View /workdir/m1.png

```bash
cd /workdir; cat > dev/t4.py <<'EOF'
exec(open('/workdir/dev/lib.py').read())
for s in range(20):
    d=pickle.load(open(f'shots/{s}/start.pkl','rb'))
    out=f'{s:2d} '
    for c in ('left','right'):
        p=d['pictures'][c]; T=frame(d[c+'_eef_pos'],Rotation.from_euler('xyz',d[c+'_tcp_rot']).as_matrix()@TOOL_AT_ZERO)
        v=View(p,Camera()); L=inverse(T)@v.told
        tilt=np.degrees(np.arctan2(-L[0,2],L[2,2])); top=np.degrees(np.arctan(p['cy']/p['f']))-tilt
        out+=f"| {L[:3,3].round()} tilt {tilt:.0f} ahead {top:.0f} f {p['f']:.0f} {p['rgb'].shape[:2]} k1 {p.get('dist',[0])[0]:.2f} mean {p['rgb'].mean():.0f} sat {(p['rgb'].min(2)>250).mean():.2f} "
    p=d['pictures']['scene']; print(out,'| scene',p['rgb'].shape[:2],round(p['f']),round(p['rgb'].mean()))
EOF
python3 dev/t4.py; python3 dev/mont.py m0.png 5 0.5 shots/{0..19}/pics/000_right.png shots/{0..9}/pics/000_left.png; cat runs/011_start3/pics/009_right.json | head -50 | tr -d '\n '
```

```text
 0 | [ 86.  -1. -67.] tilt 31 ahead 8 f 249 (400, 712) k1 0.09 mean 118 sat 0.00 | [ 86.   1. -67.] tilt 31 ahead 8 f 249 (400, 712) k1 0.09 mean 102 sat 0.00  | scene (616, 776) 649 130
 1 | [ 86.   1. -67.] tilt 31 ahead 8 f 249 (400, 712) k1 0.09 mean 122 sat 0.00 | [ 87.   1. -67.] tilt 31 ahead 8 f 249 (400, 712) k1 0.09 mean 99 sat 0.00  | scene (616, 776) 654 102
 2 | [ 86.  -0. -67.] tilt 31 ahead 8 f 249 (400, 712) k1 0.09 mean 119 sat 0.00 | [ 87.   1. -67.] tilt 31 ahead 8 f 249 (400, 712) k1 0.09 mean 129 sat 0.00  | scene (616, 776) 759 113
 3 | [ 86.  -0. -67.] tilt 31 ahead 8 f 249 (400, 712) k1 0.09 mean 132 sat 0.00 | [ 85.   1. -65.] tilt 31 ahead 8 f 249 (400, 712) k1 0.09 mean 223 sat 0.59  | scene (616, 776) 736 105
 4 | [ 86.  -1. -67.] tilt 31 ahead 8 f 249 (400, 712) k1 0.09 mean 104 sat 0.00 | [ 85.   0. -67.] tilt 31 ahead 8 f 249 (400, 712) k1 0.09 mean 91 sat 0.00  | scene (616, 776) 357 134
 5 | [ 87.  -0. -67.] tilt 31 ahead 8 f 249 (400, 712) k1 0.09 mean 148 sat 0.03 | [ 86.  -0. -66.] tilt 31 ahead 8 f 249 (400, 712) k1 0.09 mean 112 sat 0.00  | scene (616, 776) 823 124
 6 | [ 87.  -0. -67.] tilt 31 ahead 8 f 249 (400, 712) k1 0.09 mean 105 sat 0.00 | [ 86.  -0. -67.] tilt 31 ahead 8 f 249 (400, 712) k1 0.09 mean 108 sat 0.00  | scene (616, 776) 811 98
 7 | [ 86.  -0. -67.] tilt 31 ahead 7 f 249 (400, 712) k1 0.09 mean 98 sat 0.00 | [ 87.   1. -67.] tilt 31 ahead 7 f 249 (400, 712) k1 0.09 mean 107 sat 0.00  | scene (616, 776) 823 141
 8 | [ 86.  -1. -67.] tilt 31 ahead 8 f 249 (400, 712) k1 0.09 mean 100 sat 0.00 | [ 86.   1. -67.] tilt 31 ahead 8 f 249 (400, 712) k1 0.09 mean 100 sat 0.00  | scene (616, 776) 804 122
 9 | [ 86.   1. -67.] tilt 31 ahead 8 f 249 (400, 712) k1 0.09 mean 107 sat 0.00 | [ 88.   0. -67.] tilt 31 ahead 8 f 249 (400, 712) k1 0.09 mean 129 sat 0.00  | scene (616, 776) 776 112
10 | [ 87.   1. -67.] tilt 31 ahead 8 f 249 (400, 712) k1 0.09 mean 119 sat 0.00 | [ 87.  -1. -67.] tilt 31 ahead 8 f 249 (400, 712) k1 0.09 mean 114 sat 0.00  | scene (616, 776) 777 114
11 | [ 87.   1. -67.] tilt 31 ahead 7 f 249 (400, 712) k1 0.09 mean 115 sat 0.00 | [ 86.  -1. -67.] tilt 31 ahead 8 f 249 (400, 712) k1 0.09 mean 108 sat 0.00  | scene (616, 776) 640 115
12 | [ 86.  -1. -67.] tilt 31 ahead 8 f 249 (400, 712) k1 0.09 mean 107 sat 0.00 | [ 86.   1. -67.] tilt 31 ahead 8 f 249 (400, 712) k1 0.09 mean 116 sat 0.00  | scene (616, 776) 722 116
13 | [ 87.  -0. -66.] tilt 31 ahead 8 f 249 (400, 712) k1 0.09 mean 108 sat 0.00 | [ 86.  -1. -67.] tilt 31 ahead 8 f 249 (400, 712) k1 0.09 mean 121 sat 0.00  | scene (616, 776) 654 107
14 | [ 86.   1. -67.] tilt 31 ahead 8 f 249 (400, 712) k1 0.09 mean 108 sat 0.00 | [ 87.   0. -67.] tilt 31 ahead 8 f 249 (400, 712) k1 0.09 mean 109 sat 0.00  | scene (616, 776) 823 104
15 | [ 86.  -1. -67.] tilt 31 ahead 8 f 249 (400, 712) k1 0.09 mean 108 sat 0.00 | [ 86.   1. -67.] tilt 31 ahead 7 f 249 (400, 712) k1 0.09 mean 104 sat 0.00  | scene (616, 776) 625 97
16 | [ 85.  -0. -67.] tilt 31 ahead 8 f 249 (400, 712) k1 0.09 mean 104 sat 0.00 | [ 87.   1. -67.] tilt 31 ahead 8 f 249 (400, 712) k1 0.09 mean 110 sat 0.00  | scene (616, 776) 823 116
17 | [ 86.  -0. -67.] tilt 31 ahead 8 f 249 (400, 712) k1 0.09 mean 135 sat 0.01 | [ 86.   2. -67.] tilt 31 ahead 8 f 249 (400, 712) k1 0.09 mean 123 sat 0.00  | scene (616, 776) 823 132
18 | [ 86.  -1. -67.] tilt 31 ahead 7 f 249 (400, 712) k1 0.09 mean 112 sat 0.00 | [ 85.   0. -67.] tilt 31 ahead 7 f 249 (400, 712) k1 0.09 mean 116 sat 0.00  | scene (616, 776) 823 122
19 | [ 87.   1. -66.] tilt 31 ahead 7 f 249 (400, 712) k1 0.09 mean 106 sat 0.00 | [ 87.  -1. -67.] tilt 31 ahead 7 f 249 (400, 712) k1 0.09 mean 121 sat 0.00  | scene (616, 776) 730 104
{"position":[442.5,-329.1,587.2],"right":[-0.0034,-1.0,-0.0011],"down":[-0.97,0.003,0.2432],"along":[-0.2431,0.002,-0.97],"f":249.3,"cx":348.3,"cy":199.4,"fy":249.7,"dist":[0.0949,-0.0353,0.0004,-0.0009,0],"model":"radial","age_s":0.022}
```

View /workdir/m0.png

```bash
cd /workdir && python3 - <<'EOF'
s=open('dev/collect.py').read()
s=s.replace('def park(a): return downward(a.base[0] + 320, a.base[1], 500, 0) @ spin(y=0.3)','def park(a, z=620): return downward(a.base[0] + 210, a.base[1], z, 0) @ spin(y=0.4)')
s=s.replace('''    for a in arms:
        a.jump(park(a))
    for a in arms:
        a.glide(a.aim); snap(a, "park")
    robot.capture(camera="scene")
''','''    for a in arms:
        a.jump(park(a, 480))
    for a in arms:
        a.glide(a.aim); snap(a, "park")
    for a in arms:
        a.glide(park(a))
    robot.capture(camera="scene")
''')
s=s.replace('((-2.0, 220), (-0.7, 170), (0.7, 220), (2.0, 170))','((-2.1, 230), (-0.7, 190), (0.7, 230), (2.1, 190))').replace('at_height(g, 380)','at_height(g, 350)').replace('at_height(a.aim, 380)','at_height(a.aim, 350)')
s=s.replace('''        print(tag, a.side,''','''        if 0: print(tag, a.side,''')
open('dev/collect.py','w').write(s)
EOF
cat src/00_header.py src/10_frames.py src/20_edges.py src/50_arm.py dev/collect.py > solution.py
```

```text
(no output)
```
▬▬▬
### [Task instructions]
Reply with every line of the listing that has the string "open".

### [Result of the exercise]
exec(open('/workdir/dev/lib.py').read())
    d=pickle.load(open(f'shots/{s}/start.pkl','rb'))
s=open('dev/collect.py').read()
open('dev/collect.py','w').write(s)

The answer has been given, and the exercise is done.